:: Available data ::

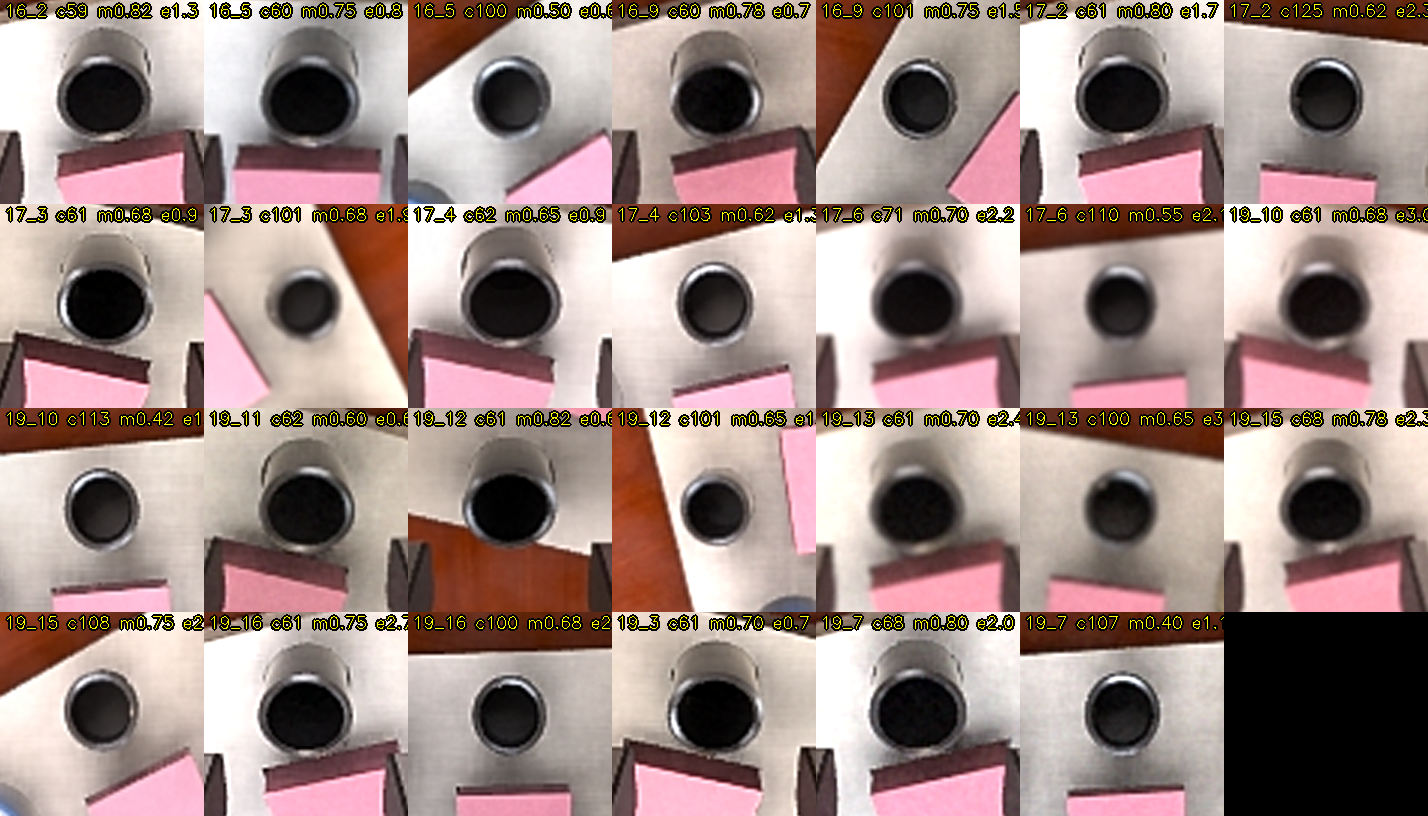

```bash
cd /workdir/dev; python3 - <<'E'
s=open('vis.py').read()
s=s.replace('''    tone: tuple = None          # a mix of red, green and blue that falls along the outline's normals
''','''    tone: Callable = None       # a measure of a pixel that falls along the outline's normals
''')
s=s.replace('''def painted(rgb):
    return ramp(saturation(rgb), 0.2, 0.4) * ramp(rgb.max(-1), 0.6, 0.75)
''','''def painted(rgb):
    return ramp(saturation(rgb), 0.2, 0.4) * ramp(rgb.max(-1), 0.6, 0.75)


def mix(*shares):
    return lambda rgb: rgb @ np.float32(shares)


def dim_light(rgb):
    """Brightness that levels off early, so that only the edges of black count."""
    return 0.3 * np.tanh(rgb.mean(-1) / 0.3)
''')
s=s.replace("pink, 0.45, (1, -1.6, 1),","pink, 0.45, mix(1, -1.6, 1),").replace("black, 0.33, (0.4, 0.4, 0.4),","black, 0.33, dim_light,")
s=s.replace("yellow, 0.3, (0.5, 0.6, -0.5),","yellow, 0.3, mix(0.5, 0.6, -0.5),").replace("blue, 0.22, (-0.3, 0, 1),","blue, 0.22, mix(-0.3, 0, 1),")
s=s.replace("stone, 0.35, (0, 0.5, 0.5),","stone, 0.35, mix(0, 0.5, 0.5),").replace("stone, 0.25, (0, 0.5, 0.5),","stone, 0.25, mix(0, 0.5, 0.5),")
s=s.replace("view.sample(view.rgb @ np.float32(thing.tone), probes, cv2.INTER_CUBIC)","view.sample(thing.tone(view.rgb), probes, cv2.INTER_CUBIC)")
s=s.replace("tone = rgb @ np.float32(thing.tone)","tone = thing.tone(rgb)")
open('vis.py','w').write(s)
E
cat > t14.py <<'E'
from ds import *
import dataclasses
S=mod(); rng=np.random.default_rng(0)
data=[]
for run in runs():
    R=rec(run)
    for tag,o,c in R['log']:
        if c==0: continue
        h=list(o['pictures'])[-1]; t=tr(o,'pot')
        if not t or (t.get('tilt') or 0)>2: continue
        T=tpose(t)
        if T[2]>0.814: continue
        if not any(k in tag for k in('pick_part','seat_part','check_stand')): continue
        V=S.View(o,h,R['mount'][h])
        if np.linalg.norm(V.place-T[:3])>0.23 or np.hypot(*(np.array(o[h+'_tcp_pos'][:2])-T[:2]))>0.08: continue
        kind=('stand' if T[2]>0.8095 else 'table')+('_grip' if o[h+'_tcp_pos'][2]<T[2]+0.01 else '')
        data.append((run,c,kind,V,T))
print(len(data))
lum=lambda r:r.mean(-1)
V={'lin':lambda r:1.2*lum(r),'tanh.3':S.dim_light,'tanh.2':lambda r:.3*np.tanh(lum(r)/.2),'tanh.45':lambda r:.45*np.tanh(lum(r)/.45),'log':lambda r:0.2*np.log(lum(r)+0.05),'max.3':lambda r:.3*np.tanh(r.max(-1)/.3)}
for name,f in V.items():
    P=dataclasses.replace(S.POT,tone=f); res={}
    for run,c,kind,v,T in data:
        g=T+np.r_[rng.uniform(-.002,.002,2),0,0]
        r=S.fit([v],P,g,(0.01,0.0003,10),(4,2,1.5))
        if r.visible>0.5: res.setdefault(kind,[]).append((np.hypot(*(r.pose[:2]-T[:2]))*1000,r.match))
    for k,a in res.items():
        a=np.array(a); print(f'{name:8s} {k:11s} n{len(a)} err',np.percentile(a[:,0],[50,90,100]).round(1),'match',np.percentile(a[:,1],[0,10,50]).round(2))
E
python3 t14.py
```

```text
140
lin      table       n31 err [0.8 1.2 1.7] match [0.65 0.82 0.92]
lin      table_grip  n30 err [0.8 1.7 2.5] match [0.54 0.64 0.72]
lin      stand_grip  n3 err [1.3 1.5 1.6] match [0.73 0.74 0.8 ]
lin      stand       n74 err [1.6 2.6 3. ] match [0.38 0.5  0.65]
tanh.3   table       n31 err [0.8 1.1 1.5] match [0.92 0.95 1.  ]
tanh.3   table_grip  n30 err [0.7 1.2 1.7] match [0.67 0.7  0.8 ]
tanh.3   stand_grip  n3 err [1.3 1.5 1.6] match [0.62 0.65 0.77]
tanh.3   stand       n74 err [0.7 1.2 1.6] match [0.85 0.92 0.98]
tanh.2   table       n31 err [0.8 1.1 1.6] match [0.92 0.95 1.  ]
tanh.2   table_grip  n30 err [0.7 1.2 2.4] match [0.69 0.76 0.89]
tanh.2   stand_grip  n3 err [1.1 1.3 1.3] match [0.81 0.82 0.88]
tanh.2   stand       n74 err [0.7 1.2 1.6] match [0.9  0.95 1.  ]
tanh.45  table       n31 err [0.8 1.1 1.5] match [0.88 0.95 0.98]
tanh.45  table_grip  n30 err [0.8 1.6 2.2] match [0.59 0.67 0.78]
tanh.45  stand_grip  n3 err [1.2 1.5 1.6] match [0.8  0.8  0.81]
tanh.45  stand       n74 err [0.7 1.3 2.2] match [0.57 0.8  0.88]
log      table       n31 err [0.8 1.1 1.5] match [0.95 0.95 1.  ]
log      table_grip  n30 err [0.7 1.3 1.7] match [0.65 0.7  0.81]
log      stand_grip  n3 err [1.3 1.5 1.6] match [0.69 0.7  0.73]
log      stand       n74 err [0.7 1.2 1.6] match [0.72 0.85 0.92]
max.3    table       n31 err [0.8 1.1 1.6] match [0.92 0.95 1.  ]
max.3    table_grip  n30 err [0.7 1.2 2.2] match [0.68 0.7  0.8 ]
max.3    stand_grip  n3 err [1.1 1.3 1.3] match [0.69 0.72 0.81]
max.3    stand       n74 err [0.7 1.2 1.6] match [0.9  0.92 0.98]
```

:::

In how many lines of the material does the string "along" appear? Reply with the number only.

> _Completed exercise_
2